Increasing marine protected areas could boost fishing – but there can be unintended consequences. We need an approach that works.
Could less fishing mean more fishing? The answer is yes according to a new study which claims that increasing marine protected areas (MPAs) by five per cent could boost future catches by at least 20 per cent.
Researchers at the University of California, Santa Barbara, say a modest increase in MPAs could generate an extra nine to 12 million tonnes of seafood per year with an estimated value of US$15 billion to US$19 billion.
MPAs, which restrict or ban certain activities, usually fishing, can increase not just the numbers of fish but also the size of the fish and the number of eggs laid.

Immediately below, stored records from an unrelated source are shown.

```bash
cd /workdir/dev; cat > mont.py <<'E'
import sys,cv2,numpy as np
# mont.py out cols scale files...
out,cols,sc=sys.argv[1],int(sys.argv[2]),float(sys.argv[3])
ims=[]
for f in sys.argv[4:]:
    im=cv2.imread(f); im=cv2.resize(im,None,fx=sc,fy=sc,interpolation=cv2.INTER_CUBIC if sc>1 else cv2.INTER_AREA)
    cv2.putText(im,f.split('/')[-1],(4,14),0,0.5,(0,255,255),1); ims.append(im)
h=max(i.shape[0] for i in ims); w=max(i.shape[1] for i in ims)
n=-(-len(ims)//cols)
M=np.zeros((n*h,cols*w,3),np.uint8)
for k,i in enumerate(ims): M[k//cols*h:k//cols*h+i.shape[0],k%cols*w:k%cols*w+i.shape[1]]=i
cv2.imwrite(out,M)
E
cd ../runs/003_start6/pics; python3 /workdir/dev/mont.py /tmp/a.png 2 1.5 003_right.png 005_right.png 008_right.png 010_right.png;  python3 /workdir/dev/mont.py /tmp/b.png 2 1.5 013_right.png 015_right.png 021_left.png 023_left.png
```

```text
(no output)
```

The larvae that hatch can help seed fish populations in the wider ocean as they drift outside the MPA while adult fish swim into less crowded waters beyond the protection of the MPA. These two effects are known as spillover, which researchers believe has the potential to swell global seafood yields.
“There are no doubts about the benefits of functioning MPAs from a fisheries management perspective, as inside the reserve, the numbers, size, and age of resident fish increases in response to reduced fishing pressure and human impact,” says New Zealand-based fisheries expert Francisco Blaha. “This leads to increased reproduction and net export of both adults and larvae into adjacent regions. Research also shows that diversity can increase.”
But MPAs are no silver bullet to the challenges of depleted fish stocks and threatened marine habitats. The right location is vital, with the most effective MPAs sited in productive inshore areas rather than unproductive and thus little fished remote areas of the open ocean. Large deepsea MPAs may be the easiest to implement because they don’t arouse the opposition of fishing communities but have a limited impact on fish stocks and marine diversity. Importantly, MPAs also need to come with real ‘teeth’: currently only 2.4 per cent of the world’s ocean area is deemed highly protected.
In the UK, for example, over a third of the waters are covered by MPAs but this doesn’t mean these vast offshore areas are out of bounds to fishers. Instead there’s a patchwork of different restrictions: not all the MPAs have fishing restrictions and, where they do exist, the rules may apply only to certain specified areas, certain types of vessel or certain times of year. Indeed, only four small sites, representing just 0.0024 per cent of the UK’s protected areas, ban fishing altogether.
Palau leads the way
One of the most ambitious MPAs was introduced in January 2020 by the Pacific island state of Palau, which, in a bid to improve its attractiveness to high-end tourists, enclosed 80 per cent of its exclusive economic zone to all forms of extractive activities. The remaining 20 per cent of the EEZ was designated as a domestic fishing zone to boost local fishers and support food security for the islanders. The hope was that local fishers would shift their focus from coastal reef fish and instead access the pelagic fish (such as tuna) previously caught by big international shipping fleets.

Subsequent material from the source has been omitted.